Después del Imperio

Theodore Dalrymple
Sacado del libro “Our culture, what’s left of it”.
Primavera 2003

Tan pronto como terminé la carrera de médico, me trasladé a Rhodesia, que iba a transformarse en Zimbabue unos cinco años después. En la década siguiente, trabajé y viajé mucho por África y no puede evitar reflexionar sobre asuntos como el choque de culturas, el legado del colonialismo y las consecuencias prácticas de las buenas intenciones que se formulan sin comprender la realidad. Poco a poco llegué a la conclusión de que los ricos y poderosos sí que pueden tener un efecto sobre los pobres e indefensos – quizás pueden incluso transformarlos – pero no siempre (de hecho, nunca) de la manera que ellos querían o anticipaban. La ley de las consecuencias inesperadas es más fuerte que el poder más absoluto.

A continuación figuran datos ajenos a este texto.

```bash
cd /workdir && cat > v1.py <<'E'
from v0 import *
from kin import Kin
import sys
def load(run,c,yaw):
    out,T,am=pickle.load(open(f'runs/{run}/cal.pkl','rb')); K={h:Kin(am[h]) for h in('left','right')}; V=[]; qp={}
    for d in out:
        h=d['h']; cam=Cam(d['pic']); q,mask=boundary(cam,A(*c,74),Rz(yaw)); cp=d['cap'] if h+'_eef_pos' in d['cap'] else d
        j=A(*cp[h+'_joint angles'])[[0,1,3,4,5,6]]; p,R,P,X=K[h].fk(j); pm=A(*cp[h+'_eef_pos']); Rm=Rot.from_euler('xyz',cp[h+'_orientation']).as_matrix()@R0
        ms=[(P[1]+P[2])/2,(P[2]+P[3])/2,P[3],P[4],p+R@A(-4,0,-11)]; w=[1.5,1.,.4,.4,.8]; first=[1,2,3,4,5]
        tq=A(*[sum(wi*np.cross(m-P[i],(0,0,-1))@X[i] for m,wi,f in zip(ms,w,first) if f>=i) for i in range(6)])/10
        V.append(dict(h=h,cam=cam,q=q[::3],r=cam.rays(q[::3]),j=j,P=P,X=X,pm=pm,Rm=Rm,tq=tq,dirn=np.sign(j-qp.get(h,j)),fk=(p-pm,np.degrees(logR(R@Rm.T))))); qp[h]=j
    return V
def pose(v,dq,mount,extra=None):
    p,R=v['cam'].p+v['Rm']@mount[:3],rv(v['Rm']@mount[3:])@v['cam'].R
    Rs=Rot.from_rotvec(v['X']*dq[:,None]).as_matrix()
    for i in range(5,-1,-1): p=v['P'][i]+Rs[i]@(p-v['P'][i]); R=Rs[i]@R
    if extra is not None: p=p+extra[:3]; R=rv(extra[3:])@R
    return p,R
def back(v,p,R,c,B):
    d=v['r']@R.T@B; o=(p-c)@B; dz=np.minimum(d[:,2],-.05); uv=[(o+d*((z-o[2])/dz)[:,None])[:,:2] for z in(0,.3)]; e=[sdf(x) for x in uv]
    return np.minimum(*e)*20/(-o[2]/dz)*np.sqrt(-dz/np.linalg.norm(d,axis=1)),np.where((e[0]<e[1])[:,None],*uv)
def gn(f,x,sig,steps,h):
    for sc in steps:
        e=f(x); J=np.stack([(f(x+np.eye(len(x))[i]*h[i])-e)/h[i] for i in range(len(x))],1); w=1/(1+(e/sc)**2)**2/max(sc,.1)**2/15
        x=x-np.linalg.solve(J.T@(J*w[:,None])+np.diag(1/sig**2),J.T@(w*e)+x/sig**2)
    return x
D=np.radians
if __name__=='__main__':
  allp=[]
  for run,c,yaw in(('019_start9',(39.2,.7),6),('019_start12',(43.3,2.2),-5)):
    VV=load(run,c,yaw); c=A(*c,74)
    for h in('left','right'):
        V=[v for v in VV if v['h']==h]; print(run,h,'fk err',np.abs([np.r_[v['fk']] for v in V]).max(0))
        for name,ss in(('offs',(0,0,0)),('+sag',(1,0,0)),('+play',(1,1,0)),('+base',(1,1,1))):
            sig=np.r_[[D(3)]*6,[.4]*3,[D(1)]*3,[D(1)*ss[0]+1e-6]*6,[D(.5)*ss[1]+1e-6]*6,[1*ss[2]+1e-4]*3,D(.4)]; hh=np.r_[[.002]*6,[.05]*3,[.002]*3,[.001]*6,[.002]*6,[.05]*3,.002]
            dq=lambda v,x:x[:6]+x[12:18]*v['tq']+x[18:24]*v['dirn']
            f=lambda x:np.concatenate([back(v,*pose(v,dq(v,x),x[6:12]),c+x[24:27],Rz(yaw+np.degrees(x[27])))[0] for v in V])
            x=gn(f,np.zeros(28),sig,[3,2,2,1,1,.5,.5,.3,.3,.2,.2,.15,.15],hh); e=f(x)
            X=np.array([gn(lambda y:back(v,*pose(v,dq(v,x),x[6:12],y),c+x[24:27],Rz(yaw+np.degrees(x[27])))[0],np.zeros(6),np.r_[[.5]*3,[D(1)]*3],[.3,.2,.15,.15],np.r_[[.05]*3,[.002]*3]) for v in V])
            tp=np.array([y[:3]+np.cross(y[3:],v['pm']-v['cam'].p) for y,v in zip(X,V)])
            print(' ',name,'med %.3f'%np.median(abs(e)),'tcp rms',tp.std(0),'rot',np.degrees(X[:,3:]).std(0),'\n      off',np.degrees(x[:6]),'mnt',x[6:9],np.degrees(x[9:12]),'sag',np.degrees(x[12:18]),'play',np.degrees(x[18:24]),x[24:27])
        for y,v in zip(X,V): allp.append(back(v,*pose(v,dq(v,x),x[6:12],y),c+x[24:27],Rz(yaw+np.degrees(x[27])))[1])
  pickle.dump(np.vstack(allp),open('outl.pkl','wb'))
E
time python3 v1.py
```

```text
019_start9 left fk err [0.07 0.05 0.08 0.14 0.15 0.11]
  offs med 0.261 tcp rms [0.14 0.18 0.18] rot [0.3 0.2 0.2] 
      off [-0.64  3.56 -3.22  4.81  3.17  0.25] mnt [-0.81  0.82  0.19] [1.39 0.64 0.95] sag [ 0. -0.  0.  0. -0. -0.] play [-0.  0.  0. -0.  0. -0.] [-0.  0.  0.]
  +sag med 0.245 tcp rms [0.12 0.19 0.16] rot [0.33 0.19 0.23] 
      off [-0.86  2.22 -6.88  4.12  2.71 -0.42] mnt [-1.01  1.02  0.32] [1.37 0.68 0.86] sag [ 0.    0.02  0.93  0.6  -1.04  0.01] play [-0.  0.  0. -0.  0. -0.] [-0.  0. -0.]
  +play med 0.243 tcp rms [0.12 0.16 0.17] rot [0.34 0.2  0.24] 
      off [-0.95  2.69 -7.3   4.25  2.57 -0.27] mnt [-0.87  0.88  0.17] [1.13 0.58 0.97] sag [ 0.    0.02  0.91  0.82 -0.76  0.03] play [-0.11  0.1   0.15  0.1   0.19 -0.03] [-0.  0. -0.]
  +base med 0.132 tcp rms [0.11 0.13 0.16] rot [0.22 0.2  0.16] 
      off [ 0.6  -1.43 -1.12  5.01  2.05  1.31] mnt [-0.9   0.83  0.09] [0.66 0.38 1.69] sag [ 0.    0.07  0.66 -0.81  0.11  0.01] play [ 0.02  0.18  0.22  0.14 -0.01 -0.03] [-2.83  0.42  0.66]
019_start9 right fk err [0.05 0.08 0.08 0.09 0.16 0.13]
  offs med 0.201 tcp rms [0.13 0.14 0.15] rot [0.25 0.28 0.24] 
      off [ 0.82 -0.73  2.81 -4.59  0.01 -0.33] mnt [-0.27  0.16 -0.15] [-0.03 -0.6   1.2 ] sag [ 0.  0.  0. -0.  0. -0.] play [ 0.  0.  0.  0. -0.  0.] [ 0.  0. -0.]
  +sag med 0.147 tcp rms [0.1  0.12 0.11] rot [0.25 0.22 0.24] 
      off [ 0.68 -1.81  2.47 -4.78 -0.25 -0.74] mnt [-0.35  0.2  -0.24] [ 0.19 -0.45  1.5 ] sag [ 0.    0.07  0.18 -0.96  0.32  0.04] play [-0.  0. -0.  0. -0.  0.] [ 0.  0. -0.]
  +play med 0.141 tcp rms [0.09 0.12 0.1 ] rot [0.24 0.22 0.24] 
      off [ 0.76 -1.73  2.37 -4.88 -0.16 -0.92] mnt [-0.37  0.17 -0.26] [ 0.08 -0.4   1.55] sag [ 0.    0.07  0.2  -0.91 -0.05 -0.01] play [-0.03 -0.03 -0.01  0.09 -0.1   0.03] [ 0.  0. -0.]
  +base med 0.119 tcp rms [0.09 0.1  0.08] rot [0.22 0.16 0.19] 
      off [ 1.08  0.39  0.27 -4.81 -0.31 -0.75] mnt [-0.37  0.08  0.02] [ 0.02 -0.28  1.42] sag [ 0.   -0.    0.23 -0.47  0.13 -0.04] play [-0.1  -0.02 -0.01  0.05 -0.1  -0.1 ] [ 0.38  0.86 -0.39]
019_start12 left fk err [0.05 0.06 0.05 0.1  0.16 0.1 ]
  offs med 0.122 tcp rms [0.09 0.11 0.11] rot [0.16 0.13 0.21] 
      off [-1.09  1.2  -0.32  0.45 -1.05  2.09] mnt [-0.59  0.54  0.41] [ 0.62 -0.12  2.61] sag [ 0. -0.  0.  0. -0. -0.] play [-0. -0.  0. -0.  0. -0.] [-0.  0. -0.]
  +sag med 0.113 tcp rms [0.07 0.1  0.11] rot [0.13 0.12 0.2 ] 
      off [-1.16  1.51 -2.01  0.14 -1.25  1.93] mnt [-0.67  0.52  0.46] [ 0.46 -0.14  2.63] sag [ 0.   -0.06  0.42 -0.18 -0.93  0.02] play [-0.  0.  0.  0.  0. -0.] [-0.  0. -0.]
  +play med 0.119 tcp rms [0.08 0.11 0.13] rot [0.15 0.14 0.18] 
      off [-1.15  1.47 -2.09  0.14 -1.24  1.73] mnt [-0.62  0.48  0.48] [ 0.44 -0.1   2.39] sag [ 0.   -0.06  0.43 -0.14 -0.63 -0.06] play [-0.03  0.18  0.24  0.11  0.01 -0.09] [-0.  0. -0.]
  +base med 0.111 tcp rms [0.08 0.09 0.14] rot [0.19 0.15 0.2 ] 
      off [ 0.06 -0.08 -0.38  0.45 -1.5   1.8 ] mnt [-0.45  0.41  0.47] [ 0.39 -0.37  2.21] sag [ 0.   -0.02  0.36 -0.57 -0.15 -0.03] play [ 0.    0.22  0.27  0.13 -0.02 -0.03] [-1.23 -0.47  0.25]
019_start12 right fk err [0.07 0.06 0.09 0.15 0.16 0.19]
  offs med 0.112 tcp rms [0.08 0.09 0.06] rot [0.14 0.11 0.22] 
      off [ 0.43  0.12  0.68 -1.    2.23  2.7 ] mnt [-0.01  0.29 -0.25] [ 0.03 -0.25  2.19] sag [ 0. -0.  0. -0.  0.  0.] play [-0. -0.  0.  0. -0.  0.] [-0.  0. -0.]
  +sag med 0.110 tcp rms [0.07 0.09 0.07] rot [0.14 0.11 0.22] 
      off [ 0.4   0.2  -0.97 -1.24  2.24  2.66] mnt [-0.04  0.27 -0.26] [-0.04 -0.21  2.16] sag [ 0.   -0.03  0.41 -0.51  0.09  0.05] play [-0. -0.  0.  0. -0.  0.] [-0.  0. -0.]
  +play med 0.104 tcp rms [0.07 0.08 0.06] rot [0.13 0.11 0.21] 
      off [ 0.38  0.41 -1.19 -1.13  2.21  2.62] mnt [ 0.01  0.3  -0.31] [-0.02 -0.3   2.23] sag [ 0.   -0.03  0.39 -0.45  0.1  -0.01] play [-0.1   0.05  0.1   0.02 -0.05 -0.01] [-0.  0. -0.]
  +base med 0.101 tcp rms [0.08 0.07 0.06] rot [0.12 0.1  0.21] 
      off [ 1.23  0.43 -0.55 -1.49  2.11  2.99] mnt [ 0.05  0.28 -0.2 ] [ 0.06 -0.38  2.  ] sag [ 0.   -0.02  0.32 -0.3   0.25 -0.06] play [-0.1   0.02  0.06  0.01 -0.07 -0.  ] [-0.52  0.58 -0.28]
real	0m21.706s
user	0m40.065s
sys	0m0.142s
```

Fui a Rhodesia porque quería ver el último reducto de colonialismo en África, las últimas boqueadas del imperio británico, que tanto había hecho para dar forma al mundo moderno. Es cierto que Rhodesia se había rebelado contra la madre patria y era un estado paria, pero todavía era claramente británica en todo menos el nombre. […]

[…] A mi llegada esperé encontrar una nación en crisis y decadencia. Por el contrario, encontré un país que aparentemente estaba prosperando: sus carreteras gozaban de un buen mantenimiento, su sistema de transporte funcionaba, sus pueblos y ciudades estaban limpios y manifestaban un orgullo municipal que había desaparecido en Inglaterra hacía mucho tiempo. No había cortes de electricidad o escasez de alimentos básicos. El gran hospital en el que iba a trabajar, aunque austero y algo falto de comodidades, estaba extremadamente limpio y era operado con una eficiencia ejemplar. El personal, mayoritariamente negro excepto por sus profesionales más veteranos, presentaba una vibrante camaradería y el hospital, como descubrí, tenía una reputación de ser el mejor en atención médica en muchos kilómetros a la redonda […]

Yo, que tenía un salario bajo […], gozaba de un nivel de vida que, desde entonces, sólo he vuelto a alcanzar  en raras ocasiones. […] Los verdaderos lujos eran el espacio y la belleza – y el tiempo para disfrutarlos. Con otros tres médicos jóvenes, alquilaba una casa colonial grande y elegante […], cuidada por un jardinero llamado Moses […]. Rodeando la casa había una terraza de baldosa roja, en la que se servía el desayuno sobre mantelería blanca, mientras la luz suave del amanecer se difundía a través del follaje de las jacarandas y árboles de fuego; incluso el grito chillón del pájaro turaco se oía agradable. Fue la única época de mi vida en la que me levantaba de la cama sin lamentarlo en lo más mínimo.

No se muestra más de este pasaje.